Giuliani was cited for ordering the New York City Transit Authority to remove from city buses a New York magazine ad that satirized him.
McCain and Lieberman won for threatening NBC and other television programmers with legislation which would require them to broadcast “voluntary” content-rating codes.
The Loudoun County Library Board made the list by adopting a highly restrictive Internet policy and blocking software for library computers.
Among other winners:
- Oklahoma County District Attorney Robert Macy and the Oklahoma City Police Department, for illegal seizure of videos of the 1979 German film, “The Tin Drum.”
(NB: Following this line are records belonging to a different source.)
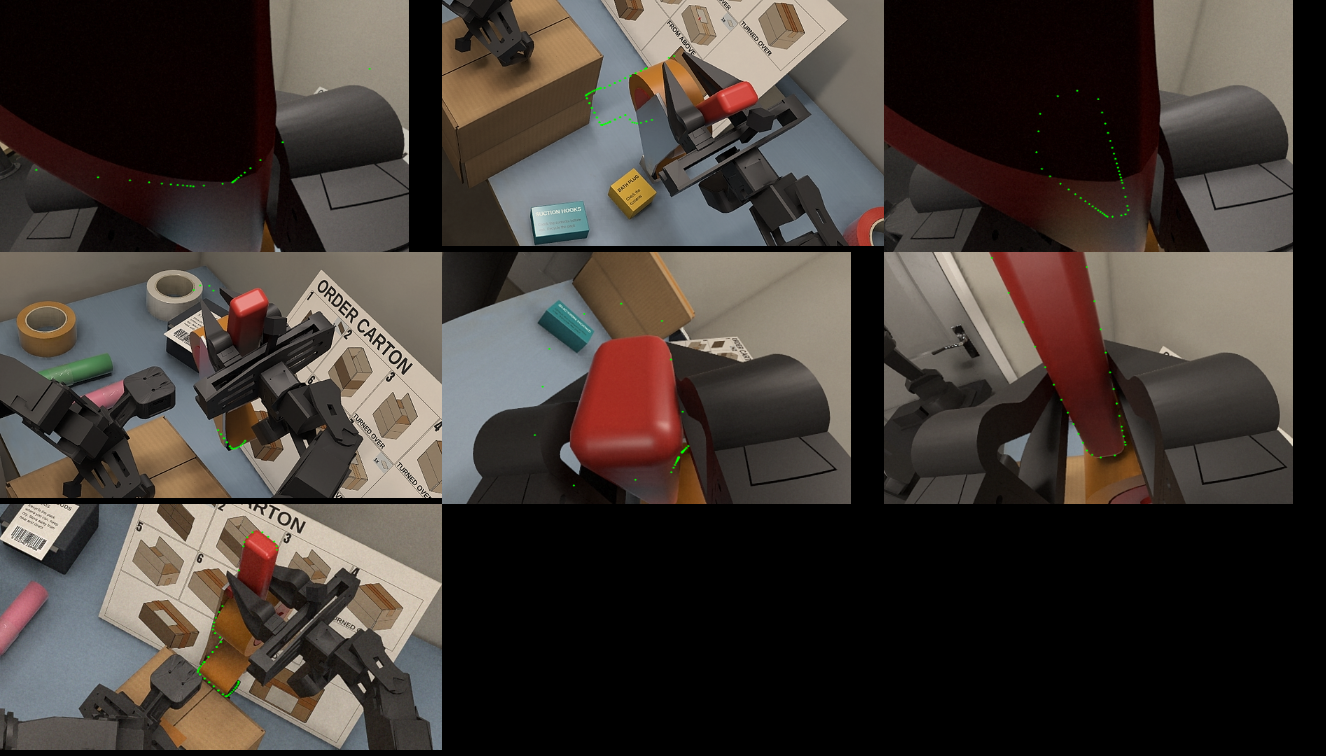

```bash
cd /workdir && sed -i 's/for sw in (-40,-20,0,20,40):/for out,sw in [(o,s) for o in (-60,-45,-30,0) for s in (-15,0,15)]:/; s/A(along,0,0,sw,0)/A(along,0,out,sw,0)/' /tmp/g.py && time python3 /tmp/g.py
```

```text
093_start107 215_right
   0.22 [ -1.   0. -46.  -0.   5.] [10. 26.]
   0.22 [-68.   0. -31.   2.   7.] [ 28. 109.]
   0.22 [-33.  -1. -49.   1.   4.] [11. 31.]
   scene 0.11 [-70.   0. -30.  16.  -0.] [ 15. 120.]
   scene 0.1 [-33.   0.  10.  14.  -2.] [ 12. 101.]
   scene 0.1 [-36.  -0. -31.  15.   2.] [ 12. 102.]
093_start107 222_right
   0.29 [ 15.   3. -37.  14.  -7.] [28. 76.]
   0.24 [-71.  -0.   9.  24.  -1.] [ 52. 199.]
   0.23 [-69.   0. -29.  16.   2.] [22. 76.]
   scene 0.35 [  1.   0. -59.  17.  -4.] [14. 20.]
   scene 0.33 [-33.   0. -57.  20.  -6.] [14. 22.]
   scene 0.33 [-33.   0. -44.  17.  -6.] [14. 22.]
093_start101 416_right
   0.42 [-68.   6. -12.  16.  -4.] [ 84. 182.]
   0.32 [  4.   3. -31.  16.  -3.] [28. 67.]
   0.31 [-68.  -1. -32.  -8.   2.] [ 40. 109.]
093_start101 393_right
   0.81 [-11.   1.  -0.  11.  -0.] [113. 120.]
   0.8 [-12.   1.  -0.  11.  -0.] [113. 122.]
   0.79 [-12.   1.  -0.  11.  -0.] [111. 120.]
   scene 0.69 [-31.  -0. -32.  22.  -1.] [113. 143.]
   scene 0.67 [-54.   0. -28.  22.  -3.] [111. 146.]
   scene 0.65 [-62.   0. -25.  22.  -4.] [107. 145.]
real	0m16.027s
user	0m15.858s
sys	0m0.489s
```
- The Maryland Motor Vehicle Administration, for recalling state-issued vanity license plates displaying the Confederate flag.
- A Williamson County (Tenn.) grand jury, for indicting a Barnes & Noble bookstore that displayed books by art photographers Jock Sturges and David Hamilton.
- Puerto Rico Gov. Pedro Rossello, for pulling all government advertising from a San Juan newspaper critical of his administration.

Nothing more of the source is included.